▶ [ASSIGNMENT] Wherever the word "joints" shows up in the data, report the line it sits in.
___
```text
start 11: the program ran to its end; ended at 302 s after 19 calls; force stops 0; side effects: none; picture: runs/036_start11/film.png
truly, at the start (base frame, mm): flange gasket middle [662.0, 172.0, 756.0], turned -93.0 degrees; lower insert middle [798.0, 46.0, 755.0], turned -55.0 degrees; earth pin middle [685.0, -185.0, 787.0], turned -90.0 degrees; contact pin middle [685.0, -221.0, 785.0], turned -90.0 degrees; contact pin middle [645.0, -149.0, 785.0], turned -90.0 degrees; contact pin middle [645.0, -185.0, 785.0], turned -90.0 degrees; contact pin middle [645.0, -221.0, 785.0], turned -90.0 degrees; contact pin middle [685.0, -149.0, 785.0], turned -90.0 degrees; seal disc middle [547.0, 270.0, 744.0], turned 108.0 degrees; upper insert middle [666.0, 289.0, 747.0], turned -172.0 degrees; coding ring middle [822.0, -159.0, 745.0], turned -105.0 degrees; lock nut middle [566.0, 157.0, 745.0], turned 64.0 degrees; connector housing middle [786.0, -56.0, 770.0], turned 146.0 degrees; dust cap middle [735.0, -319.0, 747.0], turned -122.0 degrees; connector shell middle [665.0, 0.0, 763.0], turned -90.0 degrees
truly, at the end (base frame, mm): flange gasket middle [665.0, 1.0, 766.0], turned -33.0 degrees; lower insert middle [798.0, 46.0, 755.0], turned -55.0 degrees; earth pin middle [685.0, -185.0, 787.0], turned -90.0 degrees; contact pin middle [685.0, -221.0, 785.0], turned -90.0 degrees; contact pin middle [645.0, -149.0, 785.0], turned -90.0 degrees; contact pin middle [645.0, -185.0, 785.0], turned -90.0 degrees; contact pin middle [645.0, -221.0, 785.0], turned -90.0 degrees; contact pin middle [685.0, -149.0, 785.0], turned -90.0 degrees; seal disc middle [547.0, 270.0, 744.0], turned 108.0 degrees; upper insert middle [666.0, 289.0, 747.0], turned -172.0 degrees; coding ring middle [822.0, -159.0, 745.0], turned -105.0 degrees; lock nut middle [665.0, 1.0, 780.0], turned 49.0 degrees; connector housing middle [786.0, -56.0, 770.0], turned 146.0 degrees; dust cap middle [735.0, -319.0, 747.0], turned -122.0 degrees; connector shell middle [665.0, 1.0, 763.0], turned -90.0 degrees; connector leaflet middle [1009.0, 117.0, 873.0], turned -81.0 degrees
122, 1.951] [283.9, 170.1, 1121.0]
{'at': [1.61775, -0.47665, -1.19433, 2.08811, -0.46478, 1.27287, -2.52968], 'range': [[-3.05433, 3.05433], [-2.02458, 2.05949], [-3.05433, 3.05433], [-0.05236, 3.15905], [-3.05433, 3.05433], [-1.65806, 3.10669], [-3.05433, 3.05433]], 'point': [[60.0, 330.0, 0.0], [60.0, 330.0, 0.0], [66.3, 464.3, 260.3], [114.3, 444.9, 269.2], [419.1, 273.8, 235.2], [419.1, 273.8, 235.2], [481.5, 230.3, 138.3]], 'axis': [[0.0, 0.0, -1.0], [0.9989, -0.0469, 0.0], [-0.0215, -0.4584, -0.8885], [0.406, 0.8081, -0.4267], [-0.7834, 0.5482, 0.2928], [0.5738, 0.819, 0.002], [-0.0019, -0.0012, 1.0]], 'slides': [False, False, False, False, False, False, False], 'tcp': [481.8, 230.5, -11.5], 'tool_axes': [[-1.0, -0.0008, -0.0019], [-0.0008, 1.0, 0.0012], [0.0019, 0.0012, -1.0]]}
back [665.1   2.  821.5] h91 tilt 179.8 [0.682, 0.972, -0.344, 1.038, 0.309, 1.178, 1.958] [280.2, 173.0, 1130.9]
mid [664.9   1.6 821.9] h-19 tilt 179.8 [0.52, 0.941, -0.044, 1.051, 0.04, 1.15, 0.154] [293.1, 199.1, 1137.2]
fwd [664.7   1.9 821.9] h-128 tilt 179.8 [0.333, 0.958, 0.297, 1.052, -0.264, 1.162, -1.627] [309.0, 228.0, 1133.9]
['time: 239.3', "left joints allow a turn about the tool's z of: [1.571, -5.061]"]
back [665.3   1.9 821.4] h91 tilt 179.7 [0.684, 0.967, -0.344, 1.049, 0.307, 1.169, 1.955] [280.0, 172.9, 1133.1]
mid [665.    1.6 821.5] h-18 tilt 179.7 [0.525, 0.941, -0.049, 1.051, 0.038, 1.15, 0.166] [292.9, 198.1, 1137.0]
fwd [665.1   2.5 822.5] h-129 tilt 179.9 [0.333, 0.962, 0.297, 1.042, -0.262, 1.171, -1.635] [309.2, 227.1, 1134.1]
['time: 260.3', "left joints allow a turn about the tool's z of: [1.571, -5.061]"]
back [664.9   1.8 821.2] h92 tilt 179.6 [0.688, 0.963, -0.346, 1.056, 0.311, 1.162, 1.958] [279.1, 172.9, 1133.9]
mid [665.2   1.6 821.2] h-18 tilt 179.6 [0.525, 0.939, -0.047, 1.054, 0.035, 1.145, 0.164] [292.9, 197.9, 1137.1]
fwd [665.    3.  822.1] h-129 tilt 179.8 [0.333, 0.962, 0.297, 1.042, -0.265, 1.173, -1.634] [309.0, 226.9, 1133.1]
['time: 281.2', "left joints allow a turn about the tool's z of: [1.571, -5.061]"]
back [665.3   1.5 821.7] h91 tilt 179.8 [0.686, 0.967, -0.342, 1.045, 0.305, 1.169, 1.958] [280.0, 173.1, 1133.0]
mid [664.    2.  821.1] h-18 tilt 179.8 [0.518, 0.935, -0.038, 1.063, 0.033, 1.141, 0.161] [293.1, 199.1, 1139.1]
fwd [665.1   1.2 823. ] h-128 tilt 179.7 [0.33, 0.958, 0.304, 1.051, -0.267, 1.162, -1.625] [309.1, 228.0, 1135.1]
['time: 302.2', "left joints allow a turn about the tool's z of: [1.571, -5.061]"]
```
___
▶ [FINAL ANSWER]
['time: 239.3', "left joints allow a turn about the tool's z of: [1.571, -5.061]"]
['time: 260.3', "left joints allow a turn about the tool's z of: [1.571, -5.061]"]
['time: 281.2', "left joints allow a turn about the tool's z of: [1.571, -5.061]"]
['time: 302.2', "left joints allow a turn about the tool's z of: [1.571, -5.061]"]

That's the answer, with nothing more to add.